Massachusetts Medical Society: MMS Statement Regarding America’s Health Care System

MMS Statement Regarding America’s Health Care System

Henry L. Dorkin, MD, FAAP, President of the Massachusetts Medical Society, released the following statement:

“It is now clear that health care for our nation is in dire jeopardy.

“Every attempt at repeal of the Affordable Care Act this year would have replaced the law with a system that would have stripped health care coverage from millions of Americans, increased overall health care costs, and left many of our most vulnerable neighbors, friends, and family members at increased risk of becoming sicker. The goal of any health care legislation should be to improve the health and well-being of our neighbors – not to harm them through ill-conceived, impetuous action.

“With attempts at repeal ultimately proving unsuccessful, the Administration has instead turned its attention to actions that will dismantle and derail the systems and the protections afforded by the ACA. This puts at risk the tens of millions of Americans who currently have health care coverage through the ACA exchanges or through Medicaid expansion. It also impacts those Americans with other sources of insurance coverage, because when part of our health care system is torn apart, the rest of the system feels the effects.

“Despite the countless lives that are dependent upon the ACA, the Administration is clearly doing everything that it can to undermine this health care law. This is the wrong approach.

“The recent announcement regarding the end of cost-sharing reduction (CSR) subsidies to insurers is a signal that the Administration will do what it takes to make the infrastructure of the ACA crumble, regardless of any vote in Congress. Ending CSR subsidies would disproportionately impact the working-class families who rely on the subsidies to afford their needed health care coverage, and it will throw the system on which all of us depend – a system that took years to build – into upheaval. Perhaps it is no coincidence that this announcement came on the heels of an executive order allowing alternative, low-quality health plans with fewer benefits and less government protections.
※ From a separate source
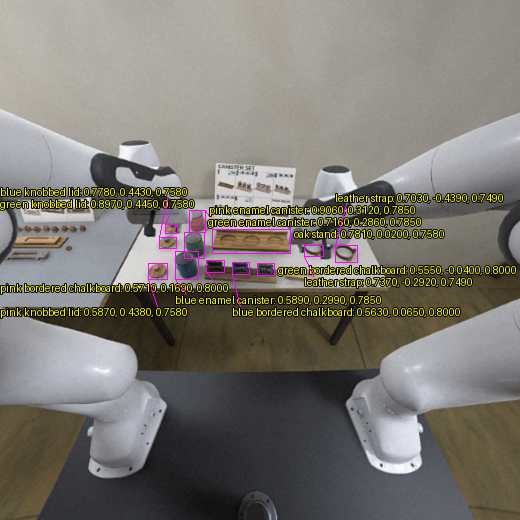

“That’s not all. The Administration, through an act of rule-making from the Department of Health and Human Services (HHS), is working to make it easier for employers to refuse to cover essential provisions of women’s health care – critical health care services that should not be singled out as less worthy than other services. In addition, HHS has undermined the ACA’s annual open enrollment period; we can expect that this will cause many of our patients to inadvertently miss their opportunity to sign up for coverage in 2018, leaving them without any health insurance at all. This would be tragic and unacceptable.

“We are returning to the days of uninsured patients unable to access care until it is too late. This has the dual result of overloading our emergency rooms with patients late in the course of disease, sometimes beyond the point where they can survive, and moreover at a considerable increase in total health care costs. If our Federal government is truly the steward for our society, this new action fails the people.

“At the same time that Congress and the Administration have taken actions that are detrimental to the interests of the patients for whom we, as physicians, provide care, they have overlooked opportunities to continue programs that expand access and control costs.

“The Children’s Health Insurance Program, which provides funding for more than 180,000 children in Massachusetts to receive reliable health coverage, expired on September 30. On the same day, funding for American’s community health centers – essential safety nets that provide care for millions of Americans, including nearly one million patients in the Commonwealth – also expired without reauthorization.

“The damage done to our patients is inexcusable and, quite honestly, goes against the tenets of the Hippocratic oath we all took. As a physician, I and my colleagues have dedicated our lives and careers to children and adolescents with chronic and critical respiratory conditions. I knew a time in which adulthood was out of reach for these children, and I know that with needed treatment and care, this is no longer the case.  We cannot go back.

“Let’s be clear: This is an attack on the very foundation of access to health care for everyone in this country. We will all, regardless of where we get our health coverage, potentially face a dramatic increase in costs, reduction in the sufficiency of coverage, and for too many, complete loss of access to insurance and care. Without question, it is the vulnerable among us who will suffer the most.

“I, and my fellow members of the Massachusetts Medical Society, will continue to fight for the life-saving access to care that all of our patients need. They deserve better and we are determined to get it for them.”